Remove distinct colors when position already separates categories
For multi-category comparison charts, avoid distinct color hues on marks that are already separated by position or gaps to improve readability and mitigate redundant category coding for readers seeing the chart for the first time.
- purpose:refine
- basis:heuristic
- lever:encoding
- channel:color-hue:avoid
- group-cardinality:many
- quality:readability:use
- polish:declutter
advice
Recolor redundant category hues
Use one mark color when another visual variable already distinguishes the categories. For example, give bars the same color when their positions and gaps already separate them, and test whether same-colored symbols or lines still read clearly.
reason
Remove unnecessary decoding work
Redundant color coding adds a decoding step without adding new information. When position or spacing already separates marks, a shared color reduces visual clutter and lets readers focus on the structure that is already doing the categorization.

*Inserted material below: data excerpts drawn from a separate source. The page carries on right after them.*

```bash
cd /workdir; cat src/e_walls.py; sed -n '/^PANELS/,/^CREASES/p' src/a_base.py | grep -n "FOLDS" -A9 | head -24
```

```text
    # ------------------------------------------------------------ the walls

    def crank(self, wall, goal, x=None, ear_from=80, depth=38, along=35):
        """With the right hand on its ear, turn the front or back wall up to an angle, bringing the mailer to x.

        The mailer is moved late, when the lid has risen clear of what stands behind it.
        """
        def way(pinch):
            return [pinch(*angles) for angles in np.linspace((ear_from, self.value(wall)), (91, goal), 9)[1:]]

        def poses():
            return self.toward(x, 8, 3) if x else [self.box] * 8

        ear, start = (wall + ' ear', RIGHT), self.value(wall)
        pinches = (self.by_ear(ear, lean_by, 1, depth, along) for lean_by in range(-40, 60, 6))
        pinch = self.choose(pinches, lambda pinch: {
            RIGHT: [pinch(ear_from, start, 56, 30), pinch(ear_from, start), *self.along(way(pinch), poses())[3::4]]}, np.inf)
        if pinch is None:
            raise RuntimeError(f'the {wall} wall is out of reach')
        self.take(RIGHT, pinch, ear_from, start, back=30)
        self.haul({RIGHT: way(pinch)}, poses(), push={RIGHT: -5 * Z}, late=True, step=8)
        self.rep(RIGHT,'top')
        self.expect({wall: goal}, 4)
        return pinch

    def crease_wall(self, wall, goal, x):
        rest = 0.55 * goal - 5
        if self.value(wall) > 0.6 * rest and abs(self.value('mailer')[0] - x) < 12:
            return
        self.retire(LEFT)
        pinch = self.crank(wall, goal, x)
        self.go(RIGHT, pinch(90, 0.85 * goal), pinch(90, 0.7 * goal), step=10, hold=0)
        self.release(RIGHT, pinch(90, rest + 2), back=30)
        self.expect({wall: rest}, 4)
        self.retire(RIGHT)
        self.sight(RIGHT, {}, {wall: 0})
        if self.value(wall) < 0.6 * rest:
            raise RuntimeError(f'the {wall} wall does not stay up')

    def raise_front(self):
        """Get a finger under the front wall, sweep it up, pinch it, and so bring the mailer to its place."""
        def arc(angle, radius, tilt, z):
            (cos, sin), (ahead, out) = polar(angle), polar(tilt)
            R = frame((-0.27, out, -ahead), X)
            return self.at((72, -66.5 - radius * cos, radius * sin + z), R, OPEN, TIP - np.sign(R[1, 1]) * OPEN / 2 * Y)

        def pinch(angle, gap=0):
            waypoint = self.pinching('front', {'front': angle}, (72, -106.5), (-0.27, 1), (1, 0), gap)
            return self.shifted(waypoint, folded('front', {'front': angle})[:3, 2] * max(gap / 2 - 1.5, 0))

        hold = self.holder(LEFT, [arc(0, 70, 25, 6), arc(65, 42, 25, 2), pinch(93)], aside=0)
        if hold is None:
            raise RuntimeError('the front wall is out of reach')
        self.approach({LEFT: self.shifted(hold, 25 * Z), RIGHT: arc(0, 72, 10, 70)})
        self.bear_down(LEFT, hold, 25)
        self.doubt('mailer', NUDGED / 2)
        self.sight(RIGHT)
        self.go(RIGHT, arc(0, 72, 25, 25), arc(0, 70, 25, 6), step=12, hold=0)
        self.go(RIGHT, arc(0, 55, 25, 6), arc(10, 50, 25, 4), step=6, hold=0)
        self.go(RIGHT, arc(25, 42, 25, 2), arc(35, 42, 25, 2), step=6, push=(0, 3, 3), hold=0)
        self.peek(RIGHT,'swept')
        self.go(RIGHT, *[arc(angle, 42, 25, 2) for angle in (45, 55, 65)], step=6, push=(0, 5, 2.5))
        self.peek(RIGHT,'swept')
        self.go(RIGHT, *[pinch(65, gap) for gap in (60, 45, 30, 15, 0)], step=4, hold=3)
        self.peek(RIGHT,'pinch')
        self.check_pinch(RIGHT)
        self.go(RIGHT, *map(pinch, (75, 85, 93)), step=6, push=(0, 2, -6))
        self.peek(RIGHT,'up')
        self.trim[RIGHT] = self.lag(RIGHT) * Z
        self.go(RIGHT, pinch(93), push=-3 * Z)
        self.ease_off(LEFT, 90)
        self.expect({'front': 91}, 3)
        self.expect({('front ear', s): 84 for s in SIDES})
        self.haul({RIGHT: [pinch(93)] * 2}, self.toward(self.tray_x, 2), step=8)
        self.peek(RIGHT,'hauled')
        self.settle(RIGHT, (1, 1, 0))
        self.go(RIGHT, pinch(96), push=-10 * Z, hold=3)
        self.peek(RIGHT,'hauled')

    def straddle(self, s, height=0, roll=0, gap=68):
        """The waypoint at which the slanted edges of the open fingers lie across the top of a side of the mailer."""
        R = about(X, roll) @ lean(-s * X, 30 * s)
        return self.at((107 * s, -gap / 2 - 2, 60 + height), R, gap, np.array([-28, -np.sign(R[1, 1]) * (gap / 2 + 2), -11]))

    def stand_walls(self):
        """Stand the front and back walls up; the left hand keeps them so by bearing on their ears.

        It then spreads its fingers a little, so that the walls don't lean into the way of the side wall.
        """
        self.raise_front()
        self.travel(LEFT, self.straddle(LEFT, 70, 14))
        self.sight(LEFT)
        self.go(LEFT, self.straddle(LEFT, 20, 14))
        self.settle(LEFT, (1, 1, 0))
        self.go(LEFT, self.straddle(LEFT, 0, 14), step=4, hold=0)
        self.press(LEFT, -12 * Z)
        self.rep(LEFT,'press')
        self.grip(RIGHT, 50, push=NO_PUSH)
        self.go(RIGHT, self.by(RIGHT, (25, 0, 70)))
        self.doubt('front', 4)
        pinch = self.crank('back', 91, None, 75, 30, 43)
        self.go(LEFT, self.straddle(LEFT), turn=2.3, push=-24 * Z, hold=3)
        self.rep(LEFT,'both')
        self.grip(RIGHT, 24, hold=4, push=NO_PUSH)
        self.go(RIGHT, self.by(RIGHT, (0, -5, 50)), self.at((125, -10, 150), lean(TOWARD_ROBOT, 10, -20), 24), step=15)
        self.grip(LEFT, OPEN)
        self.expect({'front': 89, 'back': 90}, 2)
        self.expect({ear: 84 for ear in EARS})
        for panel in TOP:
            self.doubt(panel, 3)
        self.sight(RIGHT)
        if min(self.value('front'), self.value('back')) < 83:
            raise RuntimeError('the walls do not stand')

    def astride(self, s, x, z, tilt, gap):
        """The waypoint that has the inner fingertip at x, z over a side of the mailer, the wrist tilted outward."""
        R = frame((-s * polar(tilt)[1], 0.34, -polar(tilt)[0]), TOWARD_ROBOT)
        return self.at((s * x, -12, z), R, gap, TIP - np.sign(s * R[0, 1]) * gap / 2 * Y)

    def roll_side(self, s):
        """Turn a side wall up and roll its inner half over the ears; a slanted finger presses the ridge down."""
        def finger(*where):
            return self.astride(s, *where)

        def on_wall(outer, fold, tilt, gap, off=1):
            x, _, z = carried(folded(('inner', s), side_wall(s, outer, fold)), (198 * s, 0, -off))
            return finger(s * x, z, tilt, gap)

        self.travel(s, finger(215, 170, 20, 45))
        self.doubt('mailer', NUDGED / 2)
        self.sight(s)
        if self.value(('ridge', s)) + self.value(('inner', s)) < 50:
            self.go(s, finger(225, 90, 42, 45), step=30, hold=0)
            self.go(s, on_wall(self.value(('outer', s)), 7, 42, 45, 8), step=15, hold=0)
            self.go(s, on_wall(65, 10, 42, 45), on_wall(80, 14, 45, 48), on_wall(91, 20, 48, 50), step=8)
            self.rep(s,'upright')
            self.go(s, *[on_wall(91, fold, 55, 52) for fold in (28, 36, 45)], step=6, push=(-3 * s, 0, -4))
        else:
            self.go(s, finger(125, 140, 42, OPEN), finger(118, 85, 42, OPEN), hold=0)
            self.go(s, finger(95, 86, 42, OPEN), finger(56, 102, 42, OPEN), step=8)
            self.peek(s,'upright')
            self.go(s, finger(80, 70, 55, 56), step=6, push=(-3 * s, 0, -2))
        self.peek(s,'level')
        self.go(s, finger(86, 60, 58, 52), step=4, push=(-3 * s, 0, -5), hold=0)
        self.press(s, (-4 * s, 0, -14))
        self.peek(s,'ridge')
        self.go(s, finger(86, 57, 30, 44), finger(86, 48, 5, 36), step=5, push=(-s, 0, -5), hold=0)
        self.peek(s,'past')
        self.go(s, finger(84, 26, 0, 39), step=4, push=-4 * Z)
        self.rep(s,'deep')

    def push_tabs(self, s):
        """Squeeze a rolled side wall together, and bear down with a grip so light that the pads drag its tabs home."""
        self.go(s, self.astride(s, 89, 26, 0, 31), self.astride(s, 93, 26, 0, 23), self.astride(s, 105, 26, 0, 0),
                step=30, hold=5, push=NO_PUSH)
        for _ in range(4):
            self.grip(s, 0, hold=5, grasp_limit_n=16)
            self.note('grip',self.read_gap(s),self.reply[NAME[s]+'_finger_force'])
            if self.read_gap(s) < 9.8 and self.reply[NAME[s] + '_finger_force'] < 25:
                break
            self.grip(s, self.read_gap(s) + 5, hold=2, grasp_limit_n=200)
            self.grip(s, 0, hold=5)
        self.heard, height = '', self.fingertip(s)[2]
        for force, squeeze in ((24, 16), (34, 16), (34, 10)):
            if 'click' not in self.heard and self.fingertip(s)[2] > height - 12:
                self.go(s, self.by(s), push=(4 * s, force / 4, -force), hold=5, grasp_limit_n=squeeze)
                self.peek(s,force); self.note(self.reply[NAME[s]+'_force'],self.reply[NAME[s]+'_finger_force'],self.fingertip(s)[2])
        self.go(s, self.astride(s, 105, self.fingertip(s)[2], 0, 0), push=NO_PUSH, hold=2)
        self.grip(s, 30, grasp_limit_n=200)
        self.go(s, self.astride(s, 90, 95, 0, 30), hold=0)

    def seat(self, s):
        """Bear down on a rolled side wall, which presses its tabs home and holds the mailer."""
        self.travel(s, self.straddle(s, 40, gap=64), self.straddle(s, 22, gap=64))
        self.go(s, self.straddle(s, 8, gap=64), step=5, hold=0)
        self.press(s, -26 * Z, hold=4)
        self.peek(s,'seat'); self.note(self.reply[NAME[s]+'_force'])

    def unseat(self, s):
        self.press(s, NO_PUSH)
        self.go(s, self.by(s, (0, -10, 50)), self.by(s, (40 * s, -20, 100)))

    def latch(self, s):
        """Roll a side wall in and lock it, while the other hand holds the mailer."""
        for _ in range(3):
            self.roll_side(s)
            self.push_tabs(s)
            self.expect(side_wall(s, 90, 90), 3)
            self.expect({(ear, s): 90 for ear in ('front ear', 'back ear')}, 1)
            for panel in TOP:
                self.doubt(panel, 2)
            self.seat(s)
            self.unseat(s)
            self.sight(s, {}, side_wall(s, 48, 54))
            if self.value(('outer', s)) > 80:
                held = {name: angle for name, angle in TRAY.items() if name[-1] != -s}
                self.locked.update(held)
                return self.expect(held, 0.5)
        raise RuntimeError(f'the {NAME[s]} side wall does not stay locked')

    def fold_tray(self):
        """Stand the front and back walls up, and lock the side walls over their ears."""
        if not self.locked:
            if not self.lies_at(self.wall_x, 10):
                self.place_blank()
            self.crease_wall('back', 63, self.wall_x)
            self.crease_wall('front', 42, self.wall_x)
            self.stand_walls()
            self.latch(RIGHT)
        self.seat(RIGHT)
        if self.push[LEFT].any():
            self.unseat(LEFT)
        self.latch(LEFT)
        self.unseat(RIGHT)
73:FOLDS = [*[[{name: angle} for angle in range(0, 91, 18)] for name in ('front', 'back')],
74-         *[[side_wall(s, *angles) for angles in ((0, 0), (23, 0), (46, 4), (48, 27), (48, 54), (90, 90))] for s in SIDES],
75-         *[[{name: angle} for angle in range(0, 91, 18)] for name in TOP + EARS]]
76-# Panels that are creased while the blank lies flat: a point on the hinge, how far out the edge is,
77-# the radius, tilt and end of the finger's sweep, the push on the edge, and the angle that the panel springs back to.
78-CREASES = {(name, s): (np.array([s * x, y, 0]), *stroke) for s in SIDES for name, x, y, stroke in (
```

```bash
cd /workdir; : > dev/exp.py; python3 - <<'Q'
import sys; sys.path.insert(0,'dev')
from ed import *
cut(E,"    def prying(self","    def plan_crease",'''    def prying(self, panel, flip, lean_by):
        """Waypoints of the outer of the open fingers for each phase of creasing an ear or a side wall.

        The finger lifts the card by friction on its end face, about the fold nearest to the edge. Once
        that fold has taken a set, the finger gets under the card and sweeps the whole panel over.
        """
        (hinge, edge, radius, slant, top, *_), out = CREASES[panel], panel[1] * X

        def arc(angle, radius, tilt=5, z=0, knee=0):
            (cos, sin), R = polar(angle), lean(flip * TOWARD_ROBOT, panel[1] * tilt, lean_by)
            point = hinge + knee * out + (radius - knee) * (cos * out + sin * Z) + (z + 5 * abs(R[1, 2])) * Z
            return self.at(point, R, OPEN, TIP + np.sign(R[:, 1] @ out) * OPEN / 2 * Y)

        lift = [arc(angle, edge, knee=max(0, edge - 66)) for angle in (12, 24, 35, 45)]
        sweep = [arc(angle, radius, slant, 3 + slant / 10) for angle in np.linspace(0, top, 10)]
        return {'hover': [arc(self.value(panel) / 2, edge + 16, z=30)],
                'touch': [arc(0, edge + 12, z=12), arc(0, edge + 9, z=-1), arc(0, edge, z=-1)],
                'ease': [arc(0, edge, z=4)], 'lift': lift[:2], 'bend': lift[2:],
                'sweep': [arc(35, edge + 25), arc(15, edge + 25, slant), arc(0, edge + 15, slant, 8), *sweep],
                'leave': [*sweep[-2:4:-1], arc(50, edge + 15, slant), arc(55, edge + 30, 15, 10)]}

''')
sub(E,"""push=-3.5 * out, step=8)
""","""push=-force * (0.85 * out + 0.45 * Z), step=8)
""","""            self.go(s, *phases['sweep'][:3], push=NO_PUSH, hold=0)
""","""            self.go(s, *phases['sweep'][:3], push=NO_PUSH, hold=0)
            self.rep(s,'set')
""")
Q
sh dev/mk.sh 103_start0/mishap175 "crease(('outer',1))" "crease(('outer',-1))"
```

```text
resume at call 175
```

Mechanism: Removing unnecessary hue differences reduces the number of cues readers have to interpret and makes the chart less confetti-like without changing the underlying separation.
Evidence: The post recommends asking what color is doing in the chart and specifically suggests recoloring bars, symbols, or lines the same when they are already distinguished by position or another visual variable, then checking whether the chart still reads easily to a new viewer (Muth, 2022).
context
Use when category separation already exists
- User Goal: Reduce an overly colorful chart without losing meaning.
- Task: Compare categories that are already separated visually.
- Data: Many categories are present.
- Chart Setting: Marks are already distinguished by position, spacing, or another visual variable.
- Audience: People who have never seen the chart before.
- Success Criterion: The chart remains easy to understand after recoloring.
exceptions
Do not use when color is the only category cue
Break it when: Color is the only thing distinguishing the categories. Why: Removing the colors would remove the category separation instead of simplifying it.
costs
Accept less color variety
Sacrifice: You give up an extra layer of category emphasis from color. Risk: Some marks may feel less individually prominent after recoloring. Mitigation: Recolor the chart, step back, and keep the change only if the chart still reads clearly to someone new.
mistakes
Avoid leaving redundant hue differences in place
Mistake: Keeping many category hues even though position or gaps already separate the marks. Why it fails: The extra colors do not add information, but they do add clutter.
check
Test the same-color version directly
Failure Sign: The chart still looks busy even though category separation is already visible from layout. Quick Check: Temporarily recolor all category marks the same and step back from the chart. Stronger Test: Ask whether someone who has never seen the chart can still explain it correctly.
fix
Make the simplification edit
- Recolor all categories the same when position or spacing already distinguishes them.
- Keep the positional separation or gaps visually clear.
- Reintroduce color only for the categories that still need an extra cue.